Comme c’était prévisible, eu égard à l’importance stratégique du pays dans l’architecture géopolitique régionale, la révolution démocratique en Egypte allait devoir faire face à des manœuvres américaines sans précédent. La désignation du patron des services de renseignement, le général Omar Souleiman, au poste de vice-président, vise d’ores et déjà, à parer à un vide constitutionnel après un probable départ de Moubarak et à barrer la route à la révolution démocratique en marche. Cette grossière manœuvre américaine a été rejetée par le peuple égyptien qui a défié pour la seconde nuit consécutive le couvre-feu et continue d’exiger la chute du régime.

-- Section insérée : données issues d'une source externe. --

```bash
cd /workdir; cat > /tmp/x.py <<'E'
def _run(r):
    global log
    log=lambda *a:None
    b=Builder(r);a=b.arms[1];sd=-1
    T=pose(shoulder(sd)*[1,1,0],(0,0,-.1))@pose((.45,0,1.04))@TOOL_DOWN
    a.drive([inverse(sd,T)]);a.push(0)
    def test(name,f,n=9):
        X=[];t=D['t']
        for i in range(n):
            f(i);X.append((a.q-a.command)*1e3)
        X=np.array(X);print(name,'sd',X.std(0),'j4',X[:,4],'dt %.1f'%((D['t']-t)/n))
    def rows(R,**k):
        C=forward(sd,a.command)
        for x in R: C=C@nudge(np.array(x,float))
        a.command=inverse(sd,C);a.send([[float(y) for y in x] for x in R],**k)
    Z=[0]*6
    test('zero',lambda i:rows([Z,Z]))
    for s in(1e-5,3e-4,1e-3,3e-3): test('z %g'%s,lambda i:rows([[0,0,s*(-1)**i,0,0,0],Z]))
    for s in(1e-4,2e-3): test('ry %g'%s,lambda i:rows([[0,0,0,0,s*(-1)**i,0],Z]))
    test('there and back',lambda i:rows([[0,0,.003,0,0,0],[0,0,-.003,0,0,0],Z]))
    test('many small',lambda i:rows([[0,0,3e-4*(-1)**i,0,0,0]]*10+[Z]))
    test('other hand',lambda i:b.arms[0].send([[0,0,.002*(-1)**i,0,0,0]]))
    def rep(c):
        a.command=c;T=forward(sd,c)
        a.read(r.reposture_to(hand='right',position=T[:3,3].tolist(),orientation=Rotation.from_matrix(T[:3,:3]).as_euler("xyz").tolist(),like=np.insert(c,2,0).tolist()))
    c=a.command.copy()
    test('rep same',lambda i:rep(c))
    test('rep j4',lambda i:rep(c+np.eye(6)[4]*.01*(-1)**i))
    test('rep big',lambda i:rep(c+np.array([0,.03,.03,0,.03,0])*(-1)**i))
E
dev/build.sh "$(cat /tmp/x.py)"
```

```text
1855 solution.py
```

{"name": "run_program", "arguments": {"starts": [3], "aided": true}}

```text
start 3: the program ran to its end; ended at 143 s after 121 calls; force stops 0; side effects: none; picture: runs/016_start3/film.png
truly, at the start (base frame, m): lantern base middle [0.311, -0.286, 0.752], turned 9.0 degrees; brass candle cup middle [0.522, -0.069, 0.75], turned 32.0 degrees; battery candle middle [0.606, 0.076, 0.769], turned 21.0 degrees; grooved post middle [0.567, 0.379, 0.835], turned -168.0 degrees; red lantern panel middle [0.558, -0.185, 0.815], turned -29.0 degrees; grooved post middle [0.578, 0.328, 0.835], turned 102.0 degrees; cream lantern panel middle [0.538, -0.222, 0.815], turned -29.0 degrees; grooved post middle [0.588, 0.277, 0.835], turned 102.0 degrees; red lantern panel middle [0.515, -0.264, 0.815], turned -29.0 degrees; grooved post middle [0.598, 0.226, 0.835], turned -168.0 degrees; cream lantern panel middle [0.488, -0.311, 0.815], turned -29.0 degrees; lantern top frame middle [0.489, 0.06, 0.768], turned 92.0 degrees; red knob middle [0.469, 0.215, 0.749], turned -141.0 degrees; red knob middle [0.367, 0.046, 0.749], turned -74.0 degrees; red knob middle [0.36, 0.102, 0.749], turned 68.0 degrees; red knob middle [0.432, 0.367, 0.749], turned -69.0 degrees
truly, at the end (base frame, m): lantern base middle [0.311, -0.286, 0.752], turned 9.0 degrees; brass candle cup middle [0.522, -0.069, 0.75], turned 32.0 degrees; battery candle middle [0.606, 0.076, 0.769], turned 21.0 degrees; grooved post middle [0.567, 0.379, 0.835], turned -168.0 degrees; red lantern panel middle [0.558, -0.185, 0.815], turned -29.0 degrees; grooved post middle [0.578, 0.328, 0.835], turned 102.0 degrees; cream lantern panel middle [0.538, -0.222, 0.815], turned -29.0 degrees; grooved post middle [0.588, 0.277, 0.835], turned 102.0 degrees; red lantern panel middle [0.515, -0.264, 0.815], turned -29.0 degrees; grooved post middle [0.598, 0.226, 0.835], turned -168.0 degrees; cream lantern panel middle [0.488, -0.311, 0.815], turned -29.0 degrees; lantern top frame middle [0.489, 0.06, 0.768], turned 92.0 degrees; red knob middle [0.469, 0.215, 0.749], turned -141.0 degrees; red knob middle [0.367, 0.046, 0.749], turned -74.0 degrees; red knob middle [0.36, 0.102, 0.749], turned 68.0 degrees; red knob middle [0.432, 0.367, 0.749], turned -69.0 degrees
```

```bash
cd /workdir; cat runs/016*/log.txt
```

La révolution égyptienne est devant un tournant décisif. Outre la répression policière et les provocations des miliciens du régime, elle doit désormais affronter la conjugaison des efforts contre-révolutionnaires du régime et de l’impérialisme américain.

En effet, parmi les défis qu’aura à relever la révolution égyptienne, le premier, et qui fait en même temps la grande différence avec ce qui s’est produit en Tunisie, reste celui du louvoiement hypocrite de la diplomatie américaine qui, d’un côté appelle les autorités à des réformes démocratiques, et de l’autre, soutient, en sous-main, le régime et tente de lui trouver une sortie honorable en substituant le général Souleiman au président Moubarak. Ce faisant, l’attitude américaine dévoile la réalité de la diplomatie occidentale en général, et américaine en particulier, dont les discours hypocrites sur la démocratie et les droits de l’Homme, ne sauraient cacher les véritables mobiles économiques et stratégiques qui guident la politique de ces puissances. La révolution démocratique en Egypte, plus qu’ailleurs, aura une dimension anti-impériale. Ce fait, à lui seul, qui ne manque pas de multiplier les difficultés qu’elle aura à affronter, explique en même temps sa profondeur historique sans précédent.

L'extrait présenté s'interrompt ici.